Advanced applications of Active Networks require support for robust configurable Quality of Service (QoS), and to also prevent or mitigate sophisticated "denial of service" attacks on security. A major unsolved problem for active networks is mapping application requirements into a distributed resource multiplexing strategy. Since this problem bedevils the Internet community as well (viz., IP Telephony, RSVP, etc.) a solution would have broad and immediate impact on the networking community beyond Active Networks.
The Penn/Bellcore SwitchWare active networks project uses programming-language restrictions to balance flexibility, security, usability and performance. In contrast to operating system enforced memory protection, the programming language approach can be viewed as restricting the addresses which can be generated by programs. The advantage of this approach is that some restrictions can be enforced once, at compilation time, versus repeatedly at run-time. In addition, programming language technologies such as ML provide strong type-checking, a key to automated checks of program behavior. The SwitchWare project has used the Caml-lite ML dialect to build an active bridge and an ultralightweight Programming Language for Active Networks (PLAN) appropriate for capsules.
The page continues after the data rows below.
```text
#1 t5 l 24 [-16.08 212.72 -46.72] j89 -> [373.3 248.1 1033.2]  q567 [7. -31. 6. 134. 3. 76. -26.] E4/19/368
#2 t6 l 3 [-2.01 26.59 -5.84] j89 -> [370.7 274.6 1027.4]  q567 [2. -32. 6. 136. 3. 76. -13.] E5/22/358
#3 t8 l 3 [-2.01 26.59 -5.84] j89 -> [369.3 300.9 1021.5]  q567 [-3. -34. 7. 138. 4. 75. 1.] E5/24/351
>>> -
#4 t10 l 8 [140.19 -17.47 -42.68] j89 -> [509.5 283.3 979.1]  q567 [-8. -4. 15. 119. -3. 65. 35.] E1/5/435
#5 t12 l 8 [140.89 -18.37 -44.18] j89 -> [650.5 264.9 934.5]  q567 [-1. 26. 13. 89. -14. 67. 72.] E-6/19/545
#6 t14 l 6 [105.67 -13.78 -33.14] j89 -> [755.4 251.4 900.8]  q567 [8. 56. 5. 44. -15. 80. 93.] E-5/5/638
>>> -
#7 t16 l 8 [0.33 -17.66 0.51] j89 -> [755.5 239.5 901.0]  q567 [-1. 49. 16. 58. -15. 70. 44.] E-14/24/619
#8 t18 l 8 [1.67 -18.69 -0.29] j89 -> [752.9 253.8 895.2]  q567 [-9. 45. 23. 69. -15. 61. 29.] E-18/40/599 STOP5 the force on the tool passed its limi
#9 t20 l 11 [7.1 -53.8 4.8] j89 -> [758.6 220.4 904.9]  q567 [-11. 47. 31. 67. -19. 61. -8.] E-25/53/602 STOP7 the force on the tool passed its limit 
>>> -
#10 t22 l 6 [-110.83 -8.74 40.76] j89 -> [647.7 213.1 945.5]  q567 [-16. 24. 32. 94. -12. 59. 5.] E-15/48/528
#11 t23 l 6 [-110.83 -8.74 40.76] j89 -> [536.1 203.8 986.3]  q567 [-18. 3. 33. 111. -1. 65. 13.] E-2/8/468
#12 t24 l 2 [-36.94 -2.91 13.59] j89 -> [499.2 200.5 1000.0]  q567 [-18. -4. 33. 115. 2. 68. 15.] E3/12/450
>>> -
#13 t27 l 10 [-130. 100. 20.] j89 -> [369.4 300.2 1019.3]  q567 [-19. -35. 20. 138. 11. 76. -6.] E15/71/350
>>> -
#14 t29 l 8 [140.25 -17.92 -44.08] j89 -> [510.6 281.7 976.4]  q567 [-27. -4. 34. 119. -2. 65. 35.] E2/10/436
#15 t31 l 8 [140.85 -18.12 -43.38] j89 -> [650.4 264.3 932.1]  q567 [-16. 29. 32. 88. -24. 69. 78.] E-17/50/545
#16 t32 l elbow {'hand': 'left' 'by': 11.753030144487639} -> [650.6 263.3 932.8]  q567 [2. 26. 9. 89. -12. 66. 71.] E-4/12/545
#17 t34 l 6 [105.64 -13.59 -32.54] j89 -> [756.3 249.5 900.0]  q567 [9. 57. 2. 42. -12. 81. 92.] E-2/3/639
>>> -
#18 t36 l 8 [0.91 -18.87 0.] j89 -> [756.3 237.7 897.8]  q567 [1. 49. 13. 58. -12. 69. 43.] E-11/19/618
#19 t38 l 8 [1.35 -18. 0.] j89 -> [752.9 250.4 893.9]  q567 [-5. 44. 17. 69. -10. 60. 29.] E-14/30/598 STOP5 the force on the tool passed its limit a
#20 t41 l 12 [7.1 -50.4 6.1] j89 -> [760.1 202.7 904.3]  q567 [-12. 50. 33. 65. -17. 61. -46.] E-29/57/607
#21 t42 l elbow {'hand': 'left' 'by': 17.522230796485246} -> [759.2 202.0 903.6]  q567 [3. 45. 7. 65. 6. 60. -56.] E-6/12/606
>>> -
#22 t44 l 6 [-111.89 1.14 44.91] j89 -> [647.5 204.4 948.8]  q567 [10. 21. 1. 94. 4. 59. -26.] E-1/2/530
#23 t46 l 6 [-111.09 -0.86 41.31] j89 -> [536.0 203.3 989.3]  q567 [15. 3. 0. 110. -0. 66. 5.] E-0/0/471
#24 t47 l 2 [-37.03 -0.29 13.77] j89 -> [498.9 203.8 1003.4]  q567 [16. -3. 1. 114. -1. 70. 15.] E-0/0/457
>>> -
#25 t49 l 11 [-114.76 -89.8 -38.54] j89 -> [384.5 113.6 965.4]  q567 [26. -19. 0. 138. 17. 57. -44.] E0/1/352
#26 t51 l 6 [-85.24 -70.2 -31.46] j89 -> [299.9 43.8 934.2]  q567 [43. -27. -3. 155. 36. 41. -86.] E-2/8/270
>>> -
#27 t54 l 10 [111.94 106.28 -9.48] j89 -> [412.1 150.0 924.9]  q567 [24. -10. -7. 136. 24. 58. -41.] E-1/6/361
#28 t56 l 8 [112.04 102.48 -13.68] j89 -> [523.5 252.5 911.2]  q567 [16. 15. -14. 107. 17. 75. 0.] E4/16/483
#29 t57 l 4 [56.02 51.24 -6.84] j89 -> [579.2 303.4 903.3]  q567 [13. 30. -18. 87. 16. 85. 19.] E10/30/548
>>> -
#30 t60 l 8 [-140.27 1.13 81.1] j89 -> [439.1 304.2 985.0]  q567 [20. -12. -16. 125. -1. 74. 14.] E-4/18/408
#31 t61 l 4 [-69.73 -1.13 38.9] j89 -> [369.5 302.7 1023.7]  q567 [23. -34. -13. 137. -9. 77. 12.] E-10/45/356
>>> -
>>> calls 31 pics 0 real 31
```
The Cambridge Nemesis Operating System supports "soft" real-time continuous media traffic. To avoid QoS crosstalk, it performs processor multiplexing at a single point, the lowest possible layer in the system, so that even a large portion of interrupt handler execution is performed under scheduler control. Nemesis is an operational single-address space operating system, providing protection by means of virtual-address permissions. Protocols on Nemesis are "vertically-structured", meaning that applications are responsible for resources involved in their own protocol processing, using either default shared libraries or private libraries.
Resource Controlled Active Network Elements (RCANE) can be constructed with a synthesis of SwitchWare and Nemesis. This synthesis will entail: (1) extending the QoS management of Nemesis to be managed by programming language stubs; (2) supporting Caml-lite under Nemesis; (3) developing Caml support for specifying QoS; and (4) developing robust support for co-scheduling based on multiple resources, e.g., CPU cycles, real memory, network bandwidth. This co-scheduling is particularly relevant to Active Networks, where new resources are exposed to users of the network element. RCANE will produce a novel active network element able to support QoS for multimedia traffic and limit or resist denial-of-service attacks of many forms, including "receive-livelock" and TCP SYN-ACK attacks.
The two research groups have broadly similar interests, a tradition of excellence in experimental systems work, and a history of cooperation, personnel exchanges and collaborations. RCANE is a unique opportunity to provide secure, controlled virtualization of active network elements. This proposal requests funds for the U.S. (Penn) portion of this collaborative effort; Cambridge is applying for funds from European analogues of the National Science Foundation.